The opening time of the drain valve is different in the interval of the current. At 0～1/4I, the opening time is 1s, at 1/4I～1/2I, the opening time is 2s, at 1/2I～3/4I, the opening time is 3s, at 3 When /4I~I, the opening time is 4s.

Although the embodiments of the present invention have been shown and described, those of ordinary skill in the art can understand that various changes, modifications, and substitutions can be made to these embodiments without departing from the principle and spirit of the present invention.
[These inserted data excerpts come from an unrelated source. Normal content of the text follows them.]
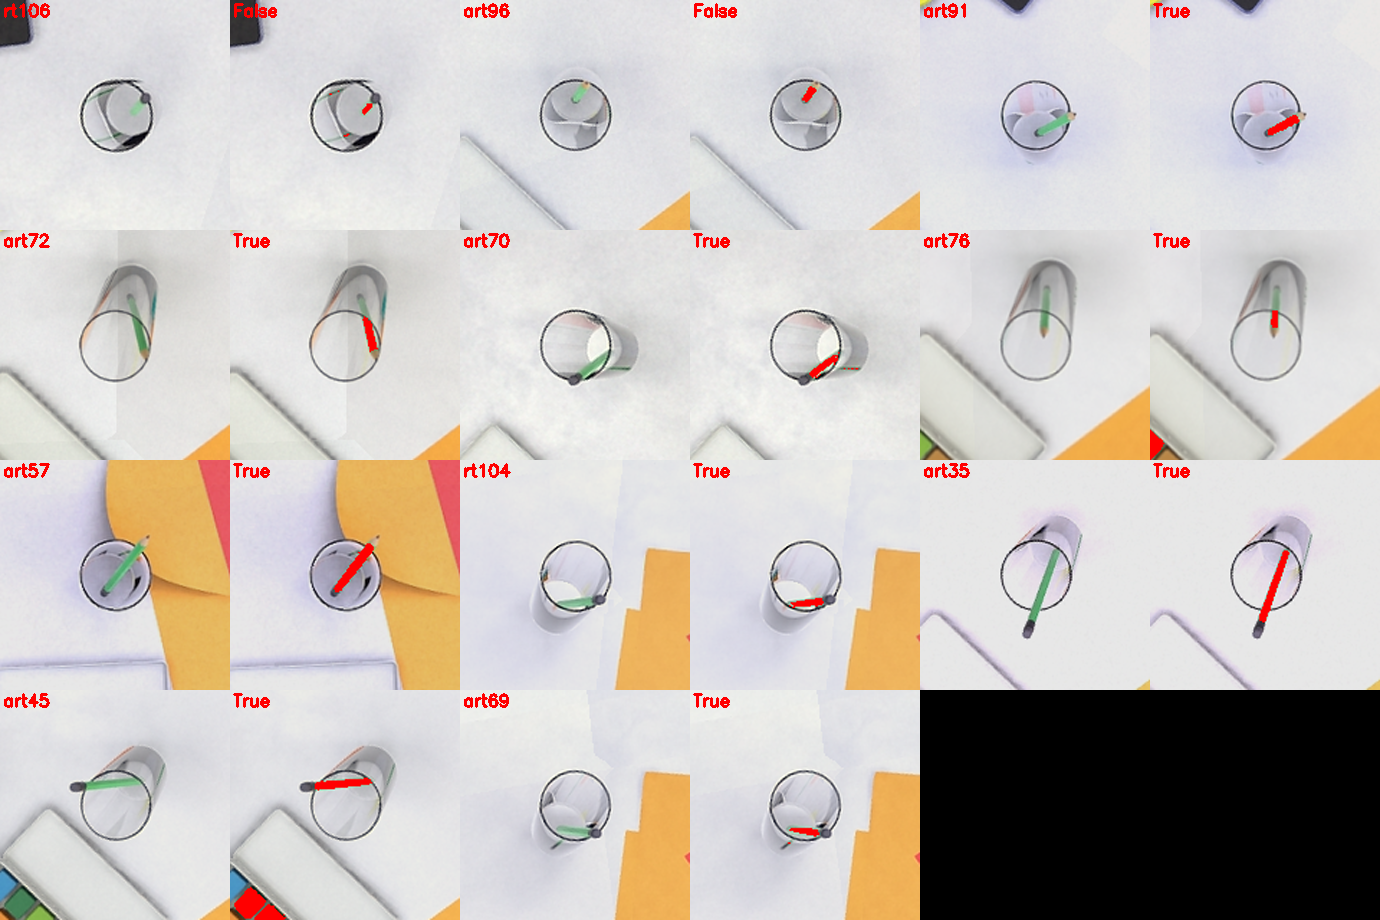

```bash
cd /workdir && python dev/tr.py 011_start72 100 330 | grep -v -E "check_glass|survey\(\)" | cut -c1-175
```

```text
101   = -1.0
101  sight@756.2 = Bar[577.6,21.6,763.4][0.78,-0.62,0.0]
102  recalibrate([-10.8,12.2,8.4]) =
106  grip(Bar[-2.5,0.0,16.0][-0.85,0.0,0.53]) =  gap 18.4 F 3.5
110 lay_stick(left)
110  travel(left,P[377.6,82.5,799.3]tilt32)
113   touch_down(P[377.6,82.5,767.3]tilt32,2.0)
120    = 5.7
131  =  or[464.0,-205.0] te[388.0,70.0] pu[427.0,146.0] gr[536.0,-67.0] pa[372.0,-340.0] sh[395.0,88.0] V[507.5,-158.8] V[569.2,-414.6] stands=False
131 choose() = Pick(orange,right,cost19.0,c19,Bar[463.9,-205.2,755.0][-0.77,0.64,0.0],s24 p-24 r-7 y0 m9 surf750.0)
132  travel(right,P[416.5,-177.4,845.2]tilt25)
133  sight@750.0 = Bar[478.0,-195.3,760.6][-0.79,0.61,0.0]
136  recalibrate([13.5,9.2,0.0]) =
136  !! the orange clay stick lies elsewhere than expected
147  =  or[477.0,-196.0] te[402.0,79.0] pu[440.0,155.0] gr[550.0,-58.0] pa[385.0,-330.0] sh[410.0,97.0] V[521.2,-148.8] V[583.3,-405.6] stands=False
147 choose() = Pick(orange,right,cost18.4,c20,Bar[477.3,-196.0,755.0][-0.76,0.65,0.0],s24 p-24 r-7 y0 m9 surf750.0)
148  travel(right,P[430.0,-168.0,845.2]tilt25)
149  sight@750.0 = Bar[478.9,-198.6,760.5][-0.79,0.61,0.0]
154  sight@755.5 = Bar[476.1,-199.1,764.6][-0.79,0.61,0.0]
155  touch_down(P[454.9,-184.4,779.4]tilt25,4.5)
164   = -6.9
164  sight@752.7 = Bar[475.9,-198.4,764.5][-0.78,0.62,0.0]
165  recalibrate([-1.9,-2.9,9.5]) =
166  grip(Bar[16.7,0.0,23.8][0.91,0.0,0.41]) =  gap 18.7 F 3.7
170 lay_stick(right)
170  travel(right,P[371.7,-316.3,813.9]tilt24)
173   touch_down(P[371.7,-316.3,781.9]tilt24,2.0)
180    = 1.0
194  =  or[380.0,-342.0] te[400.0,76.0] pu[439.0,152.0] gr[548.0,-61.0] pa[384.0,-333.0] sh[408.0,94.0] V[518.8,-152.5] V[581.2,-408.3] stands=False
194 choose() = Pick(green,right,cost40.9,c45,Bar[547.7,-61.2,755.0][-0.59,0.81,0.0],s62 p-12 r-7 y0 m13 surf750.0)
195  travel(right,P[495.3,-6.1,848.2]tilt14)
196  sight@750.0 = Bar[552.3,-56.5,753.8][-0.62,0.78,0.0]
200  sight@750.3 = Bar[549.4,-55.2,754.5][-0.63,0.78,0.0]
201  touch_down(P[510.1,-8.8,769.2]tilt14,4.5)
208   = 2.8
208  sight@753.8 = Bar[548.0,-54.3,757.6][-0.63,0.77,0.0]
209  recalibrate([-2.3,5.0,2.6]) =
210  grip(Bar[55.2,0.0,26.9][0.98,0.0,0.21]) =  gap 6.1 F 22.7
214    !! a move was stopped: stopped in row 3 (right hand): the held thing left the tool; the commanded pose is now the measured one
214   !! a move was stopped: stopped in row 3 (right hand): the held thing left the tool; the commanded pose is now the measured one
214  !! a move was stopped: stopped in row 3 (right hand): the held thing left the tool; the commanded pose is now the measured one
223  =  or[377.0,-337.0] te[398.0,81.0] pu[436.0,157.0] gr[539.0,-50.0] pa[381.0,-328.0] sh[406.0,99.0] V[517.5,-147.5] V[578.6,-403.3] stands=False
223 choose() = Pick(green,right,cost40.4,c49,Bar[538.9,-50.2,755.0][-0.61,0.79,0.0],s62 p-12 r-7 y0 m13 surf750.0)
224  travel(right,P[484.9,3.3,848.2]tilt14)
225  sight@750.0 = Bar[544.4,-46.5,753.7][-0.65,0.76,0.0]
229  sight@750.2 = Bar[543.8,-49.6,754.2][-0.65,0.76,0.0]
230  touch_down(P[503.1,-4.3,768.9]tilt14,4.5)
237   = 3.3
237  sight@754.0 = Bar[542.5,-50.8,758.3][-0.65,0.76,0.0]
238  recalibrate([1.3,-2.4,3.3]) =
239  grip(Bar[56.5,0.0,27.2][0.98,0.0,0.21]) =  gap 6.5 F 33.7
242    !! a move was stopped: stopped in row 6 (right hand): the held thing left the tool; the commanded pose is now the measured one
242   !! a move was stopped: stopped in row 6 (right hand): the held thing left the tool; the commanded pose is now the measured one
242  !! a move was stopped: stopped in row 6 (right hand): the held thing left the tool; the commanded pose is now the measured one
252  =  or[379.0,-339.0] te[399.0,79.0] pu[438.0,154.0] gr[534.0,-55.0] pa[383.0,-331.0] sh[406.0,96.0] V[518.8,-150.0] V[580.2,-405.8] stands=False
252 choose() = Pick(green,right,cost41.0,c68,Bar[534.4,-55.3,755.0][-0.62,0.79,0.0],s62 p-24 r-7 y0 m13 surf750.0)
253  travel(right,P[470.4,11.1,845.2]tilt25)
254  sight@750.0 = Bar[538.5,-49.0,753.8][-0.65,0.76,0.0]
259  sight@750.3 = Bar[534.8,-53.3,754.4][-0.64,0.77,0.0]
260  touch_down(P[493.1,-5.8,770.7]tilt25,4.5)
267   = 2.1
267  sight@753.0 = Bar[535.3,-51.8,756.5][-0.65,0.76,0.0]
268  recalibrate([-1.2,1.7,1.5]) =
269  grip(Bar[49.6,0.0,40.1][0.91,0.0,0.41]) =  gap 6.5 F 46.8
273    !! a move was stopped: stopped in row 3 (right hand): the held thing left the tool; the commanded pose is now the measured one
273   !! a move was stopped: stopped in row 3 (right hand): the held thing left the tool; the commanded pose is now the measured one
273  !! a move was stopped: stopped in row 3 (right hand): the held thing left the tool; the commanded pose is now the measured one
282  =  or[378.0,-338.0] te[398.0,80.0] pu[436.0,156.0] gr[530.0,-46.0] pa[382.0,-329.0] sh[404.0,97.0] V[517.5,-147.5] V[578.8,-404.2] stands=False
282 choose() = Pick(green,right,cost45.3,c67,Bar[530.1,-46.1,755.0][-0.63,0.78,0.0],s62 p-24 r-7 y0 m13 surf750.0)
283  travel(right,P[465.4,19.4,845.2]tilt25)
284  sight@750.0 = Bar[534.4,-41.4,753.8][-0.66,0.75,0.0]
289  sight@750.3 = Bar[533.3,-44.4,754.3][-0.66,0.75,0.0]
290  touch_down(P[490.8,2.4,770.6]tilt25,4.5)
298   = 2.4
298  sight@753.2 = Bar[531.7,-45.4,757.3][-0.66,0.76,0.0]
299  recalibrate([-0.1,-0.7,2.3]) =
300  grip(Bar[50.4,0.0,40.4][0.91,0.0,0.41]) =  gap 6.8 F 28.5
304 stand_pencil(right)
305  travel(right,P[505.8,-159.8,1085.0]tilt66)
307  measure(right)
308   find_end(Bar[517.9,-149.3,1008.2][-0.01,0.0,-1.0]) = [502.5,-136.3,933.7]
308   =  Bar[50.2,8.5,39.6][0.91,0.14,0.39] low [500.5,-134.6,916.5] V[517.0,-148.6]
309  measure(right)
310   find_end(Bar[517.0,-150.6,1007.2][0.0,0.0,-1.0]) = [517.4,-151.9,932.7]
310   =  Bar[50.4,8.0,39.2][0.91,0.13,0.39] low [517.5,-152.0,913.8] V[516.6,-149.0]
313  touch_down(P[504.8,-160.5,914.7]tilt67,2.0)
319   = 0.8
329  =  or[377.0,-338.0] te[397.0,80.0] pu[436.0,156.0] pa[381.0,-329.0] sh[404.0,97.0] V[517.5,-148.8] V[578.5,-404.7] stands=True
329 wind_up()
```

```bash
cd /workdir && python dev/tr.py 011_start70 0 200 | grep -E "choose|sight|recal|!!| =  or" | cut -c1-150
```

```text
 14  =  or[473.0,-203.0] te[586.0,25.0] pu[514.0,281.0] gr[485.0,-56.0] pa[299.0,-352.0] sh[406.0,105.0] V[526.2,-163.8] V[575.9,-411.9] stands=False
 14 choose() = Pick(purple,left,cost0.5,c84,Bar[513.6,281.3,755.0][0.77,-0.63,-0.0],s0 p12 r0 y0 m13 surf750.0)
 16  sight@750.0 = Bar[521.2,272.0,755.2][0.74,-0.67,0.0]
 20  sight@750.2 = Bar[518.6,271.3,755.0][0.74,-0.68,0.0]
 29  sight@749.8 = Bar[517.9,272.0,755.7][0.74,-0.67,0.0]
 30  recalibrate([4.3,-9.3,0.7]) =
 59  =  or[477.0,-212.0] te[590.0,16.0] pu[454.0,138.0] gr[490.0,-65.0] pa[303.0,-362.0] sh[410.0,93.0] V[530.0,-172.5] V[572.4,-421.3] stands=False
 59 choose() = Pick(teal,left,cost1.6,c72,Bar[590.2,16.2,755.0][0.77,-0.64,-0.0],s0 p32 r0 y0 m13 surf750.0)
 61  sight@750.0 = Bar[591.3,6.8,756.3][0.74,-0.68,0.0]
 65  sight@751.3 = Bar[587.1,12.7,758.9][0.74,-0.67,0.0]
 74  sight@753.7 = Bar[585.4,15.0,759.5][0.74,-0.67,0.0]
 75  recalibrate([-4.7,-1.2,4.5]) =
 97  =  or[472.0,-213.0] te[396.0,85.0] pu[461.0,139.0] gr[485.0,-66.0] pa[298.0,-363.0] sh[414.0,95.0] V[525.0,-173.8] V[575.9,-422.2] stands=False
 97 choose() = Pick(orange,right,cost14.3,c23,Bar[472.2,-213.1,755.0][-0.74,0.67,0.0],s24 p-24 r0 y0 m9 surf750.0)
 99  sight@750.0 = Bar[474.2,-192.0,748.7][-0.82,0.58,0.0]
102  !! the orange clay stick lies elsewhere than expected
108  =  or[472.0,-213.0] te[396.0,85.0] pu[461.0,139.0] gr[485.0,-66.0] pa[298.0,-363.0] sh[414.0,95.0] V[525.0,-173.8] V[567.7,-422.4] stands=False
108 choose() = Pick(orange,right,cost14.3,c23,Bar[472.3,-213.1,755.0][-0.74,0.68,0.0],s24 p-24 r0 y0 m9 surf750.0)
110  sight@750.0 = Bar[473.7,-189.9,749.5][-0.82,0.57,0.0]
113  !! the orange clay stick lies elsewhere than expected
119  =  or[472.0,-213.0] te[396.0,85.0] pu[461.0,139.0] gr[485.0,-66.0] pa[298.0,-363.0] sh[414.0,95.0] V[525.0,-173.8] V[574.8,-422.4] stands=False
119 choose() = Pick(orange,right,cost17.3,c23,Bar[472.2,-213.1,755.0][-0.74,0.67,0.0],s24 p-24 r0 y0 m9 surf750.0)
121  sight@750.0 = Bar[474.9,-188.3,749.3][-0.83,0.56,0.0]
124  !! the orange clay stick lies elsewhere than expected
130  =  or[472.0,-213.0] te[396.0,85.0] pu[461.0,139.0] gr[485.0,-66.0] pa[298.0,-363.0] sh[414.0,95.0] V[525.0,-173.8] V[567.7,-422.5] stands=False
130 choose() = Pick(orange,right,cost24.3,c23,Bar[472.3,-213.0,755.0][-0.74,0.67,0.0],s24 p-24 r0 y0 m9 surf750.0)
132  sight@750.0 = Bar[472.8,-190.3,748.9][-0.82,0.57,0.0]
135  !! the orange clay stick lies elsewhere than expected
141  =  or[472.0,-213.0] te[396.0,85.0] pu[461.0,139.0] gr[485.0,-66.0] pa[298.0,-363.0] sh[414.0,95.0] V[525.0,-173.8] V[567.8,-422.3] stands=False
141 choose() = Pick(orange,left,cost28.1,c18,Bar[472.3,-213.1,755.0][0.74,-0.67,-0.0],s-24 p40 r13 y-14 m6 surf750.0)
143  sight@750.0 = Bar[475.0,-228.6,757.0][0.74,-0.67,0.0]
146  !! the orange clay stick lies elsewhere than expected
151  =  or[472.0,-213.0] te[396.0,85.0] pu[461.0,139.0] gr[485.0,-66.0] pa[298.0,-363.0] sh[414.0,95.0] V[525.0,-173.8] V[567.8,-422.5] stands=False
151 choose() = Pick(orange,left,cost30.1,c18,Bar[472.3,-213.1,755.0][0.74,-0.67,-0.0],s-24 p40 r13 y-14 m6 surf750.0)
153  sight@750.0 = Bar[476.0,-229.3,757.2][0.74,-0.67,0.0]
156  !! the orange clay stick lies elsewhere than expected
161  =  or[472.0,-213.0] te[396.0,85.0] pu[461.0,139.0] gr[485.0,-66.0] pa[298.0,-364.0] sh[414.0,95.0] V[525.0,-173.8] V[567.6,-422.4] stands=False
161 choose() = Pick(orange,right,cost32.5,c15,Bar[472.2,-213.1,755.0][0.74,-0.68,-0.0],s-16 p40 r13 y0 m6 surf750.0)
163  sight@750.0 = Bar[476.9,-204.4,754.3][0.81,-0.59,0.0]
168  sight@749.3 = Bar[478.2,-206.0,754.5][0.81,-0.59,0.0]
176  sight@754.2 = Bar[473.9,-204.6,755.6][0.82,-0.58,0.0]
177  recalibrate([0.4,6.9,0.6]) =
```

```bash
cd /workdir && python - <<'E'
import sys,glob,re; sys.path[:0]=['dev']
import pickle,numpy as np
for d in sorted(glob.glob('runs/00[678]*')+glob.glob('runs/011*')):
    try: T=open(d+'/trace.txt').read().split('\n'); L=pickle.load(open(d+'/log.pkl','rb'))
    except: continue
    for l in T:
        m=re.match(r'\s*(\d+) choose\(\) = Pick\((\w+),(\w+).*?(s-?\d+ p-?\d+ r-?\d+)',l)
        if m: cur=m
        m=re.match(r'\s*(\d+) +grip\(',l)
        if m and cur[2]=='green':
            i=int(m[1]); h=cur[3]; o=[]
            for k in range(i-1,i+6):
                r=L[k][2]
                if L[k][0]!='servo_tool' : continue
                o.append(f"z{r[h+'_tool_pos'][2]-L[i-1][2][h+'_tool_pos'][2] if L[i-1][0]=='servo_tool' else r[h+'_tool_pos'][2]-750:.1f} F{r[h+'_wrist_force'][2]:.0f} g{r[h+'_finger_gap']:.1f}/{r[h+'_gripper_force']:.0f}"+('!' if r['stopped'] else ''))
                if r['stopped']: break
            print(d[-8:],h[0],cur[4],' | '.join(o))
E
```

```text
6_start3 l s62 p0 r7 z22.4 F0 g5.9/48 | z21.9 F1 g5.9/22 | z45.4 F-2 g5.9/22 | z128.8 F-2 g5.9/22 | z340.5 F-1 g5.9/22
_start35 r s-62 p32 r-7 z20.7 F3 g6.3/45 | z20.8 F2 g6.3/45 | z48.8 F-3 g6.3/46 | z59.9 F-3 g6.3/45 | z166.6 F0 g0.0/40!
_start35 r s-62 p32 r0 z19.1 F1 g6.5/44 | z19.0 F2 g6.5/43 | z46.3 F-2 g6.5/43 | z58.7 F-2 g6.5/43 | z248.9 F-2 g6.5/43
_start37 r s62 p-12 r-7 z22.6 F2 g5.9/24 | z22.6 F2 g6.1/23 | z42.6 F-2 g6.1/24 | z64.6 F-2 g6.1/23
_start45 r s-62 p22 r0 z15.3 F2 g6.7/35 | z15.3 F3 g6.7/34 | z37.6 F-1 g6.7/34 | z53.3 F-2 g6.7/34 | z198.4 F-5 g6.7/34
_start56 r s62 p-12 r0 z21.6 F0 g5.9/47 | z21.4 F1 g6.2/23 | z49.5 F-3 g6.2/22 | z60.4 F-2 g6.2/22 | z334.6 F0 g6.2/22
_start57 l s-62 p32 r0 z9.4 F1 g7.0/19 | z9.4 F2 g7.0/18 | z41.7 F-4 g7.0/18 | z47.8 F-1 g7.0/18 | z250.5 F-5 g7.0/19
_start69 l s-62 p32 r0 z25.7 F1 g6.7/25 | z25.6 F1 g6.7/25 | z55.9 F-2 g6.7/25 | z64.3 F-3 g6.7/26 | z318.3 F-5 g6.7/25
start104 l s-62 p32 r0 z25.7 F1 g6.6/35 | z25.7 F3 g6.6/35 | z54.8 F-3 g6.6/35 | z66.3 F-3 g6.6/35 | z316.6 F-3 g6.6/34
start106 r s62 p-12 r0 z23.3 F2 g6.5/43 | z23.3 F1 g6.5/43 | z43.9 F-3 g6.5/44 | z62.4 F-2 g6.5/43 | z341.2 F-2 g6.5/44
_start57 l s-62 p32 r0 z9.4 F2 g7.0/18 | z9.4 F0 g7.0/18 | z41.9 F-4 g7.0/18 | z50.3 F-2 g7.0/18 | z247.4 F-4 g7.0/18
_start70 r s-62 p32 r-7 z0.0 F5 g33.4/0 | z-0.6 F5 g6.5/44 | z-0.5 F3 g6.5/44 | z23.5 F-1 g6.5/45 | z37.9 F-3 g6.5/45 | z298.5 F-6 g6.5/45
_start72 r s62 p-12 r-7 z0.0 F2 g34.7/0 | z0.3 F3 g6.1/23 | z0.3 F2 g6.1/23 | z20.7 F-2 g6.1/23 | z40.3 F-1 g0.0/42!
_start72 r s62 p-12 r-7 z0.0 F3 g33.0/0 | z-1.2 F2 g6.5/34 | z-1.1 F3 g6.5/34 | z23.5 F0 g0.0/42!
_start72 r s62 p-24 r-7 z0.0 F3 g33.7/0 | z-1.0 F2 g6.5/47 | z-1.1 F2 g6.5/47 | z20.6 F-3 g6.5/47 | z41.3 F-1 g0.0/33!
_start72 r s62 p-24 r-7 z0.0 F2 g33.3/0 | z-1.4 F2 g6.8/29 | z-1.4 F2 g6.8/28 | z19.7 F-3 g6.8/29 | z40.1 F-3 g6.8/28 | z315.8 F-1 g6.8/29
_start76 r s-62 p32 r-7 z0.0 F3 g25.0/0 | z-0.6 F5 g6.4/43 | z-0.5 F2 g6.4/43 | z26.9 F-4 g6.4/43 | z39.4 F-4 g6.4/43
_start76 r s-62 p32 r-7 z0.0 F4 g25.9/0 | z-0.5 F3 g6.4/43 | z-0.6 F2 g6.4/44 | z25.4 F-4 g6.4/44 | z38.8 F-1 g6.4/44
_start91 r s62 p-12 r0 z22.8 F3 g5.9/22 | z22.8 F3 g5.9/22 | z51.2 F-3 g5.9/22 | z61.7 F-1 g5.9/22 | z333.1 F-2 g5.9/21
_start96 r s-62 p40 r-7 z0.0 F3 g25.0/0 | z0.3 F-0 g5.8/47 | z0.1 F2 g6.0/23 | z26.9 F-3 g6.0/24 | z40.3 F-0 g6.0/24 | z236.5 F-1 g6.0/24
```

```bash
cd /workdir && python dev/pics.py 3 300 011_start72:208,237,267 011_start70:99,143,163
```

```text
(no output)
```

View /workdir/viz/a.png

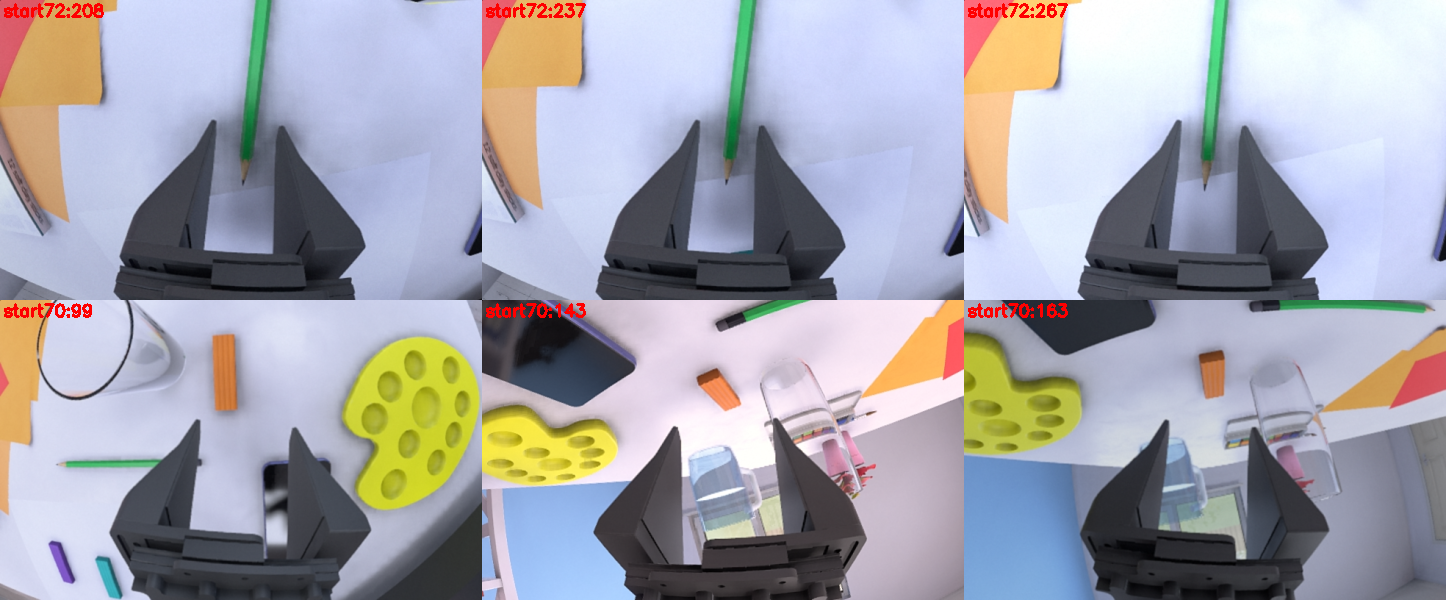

And variations, the scope of the present invention is defined by the appended claims and their equivalents.

Claims

A current-based method for controlling the opening frequency of a drain valve and a drain valve is characterized in that the opening period and opening time of the drain valve and the drain valve are respectively controlled according to different current intervals:

The opening period of the hydrogen exhaust valve is different in different areas of the current;

The opening time of the hydrogen exhaust valve is different in the range of current;

The opening period of the drain valve is the same in different sections of current;

The opening time of the drain valve is different in the interval of the current.
A current-based method for controlling the opening frequency of a hydrogen discharge valve and a discharge valve according to claim 1, wherein the opening period of the hydrogen discharge valve is different in different current intervals, and specifically:

At 0～1/4I rating, the opening period is T1; at 1/4I rating to 1/2I rating, the opening period is T2; at 1/2I rating to 3/4I rating, the opening period is T3; at 3 At /4I to I, the turn-on period is T4; among them, T1>T2>T3>T4.
The method for controlling the opening frequency of a hydrogen discharge valve and a discharge valve based on current according to claim 2, wherein the opening time of the hydrogen discharge valve is different in different current intervals, and specifically:

At 0～1/4I, the opening time is t1; at 1/4I～1/2I, the opening time is t2; at 1/2I～3/4I, the opening time is t3; at 3 /4I~I, the opening time is t4; among them, T1>T2>T3>T4>t1>t2>t3>t4.
The method for controlling the opening frequency of a hydrogen discharge valve and a drain valve based on current according to claim 1, wherein the opening period of the drain valve is the same in different current intervals, and both are T0.
A current-based method for controlling the opening frequency of a hydrogen discharge valve and a drain valve according to claim 4, wherein the opening time of the drain valve is different in different current intervals, specifically:

At 0～1/4I, the opening time is t5; at 1/4I～1/2I, the opening time is t6; at 1/2I～3/4I, the opening time is t7; at 3 /4I~I, the opening time is t8; among them, T0>t8>t7>t6>t5.